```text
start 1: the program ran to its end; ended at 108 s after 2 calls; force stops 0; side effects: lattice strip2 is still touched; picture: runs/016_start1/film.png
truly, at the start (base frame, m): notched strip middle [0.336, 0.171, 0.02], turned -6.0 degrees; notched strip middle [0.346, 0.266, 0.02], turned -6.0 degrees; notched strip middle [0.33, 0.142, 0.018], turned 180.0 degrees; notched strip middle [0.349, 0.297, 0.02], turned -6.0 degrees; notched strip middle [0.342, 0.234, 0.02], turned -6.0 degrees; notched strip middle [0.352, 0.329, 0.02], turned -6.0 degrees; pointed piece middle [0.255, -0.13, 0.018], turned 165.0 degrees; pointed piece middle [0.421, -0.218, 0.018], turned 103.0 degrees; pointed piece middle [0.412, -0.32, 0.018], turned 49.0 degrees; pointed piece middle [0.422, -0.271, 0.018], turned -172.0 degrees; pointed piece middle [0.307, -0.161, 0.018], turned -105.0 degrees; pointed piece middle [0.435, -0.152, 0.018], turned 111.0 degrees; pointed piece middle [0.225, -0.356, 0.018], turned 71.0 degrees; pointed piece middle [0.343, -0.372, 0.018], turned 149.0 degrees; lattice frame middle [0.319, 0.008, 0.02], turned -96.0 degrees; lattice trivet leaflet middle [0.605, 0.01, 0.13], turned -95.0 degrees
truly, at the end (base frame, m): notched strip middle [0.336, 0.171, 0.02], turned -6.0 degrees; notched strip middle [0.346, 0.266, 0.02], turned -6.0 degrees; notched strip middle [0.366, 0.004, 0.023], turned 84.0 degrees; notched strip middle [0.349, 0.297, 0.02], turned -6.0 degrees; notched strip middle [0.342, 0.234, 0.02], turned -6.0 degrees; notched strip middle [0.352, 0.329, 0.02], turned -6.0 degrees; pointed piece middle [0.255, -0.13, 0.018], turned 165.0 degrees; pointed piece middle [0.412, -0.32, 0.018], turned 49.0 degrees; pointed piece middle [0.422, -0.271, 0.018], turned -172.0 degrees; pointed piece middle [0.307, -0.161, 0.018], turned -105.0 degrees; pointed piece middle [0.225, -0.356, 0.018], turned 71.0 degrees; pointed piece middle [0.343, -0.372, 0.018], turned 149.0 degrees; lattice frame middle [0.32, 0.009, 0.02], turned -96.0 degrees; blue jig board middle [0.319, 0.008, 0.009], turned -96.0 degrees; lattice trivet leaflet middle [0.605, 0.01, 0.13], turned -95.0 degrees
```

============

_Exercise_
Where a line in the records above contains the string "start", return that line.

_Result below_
start 1: the program ran to its end; ended at 108 s after 2 calls; force stops 0; side effects: lattice strip2 is still touched; picture: runs/016_start1/film.png
truly, at the start (base frame, m): notched strip middle [0.336, 0.171, 0.02], turned -6.0 degrees; notched strip middle [0.346, 0.266, 0.02], turned -6.0 degrees; notched strip middle [0.33, 0.142, 0.018], turned 180.0 degrees; notched strip middle [0.349, 0.297, 0.02], turned -6.0 degrees; notched strip middle [0.342, 0.234, 0.02], turned -6.0 degrees; notched strip middle [0.352, 0.329, 0.02], turned -6.0 degrees; pointed piece middle [0.255, -0.13, 0.018], turned 165.0 degrees; pointed piece middle [0.421, -0.218, 0.018], turned 103.0 degrees; pointed piece middle [0.412, -0.32, 0.018], turned 49.0 degrees; pointed piece middle [0.422, -0.271, 0.018], turned -172.0 degrees; pointed piece middle [0.307, -0.161, 0.018], turned -105.0 degrees; pointed piece middle [0.435, -0.152, 0.018], turned 111.0 degrees; pointed piece middle [0.225, -0.356, 0.018], turned 71.0 degrees; pointed piece middle [0.343, -0.372, 0.018], turned 149.0 degrees; lattice frame middle [0.319, 0.008, 0.02], turned -96.0 degrees; lattice trivet leaflet middle [0.605, 0.01, 0.13], turned -95.0 degrees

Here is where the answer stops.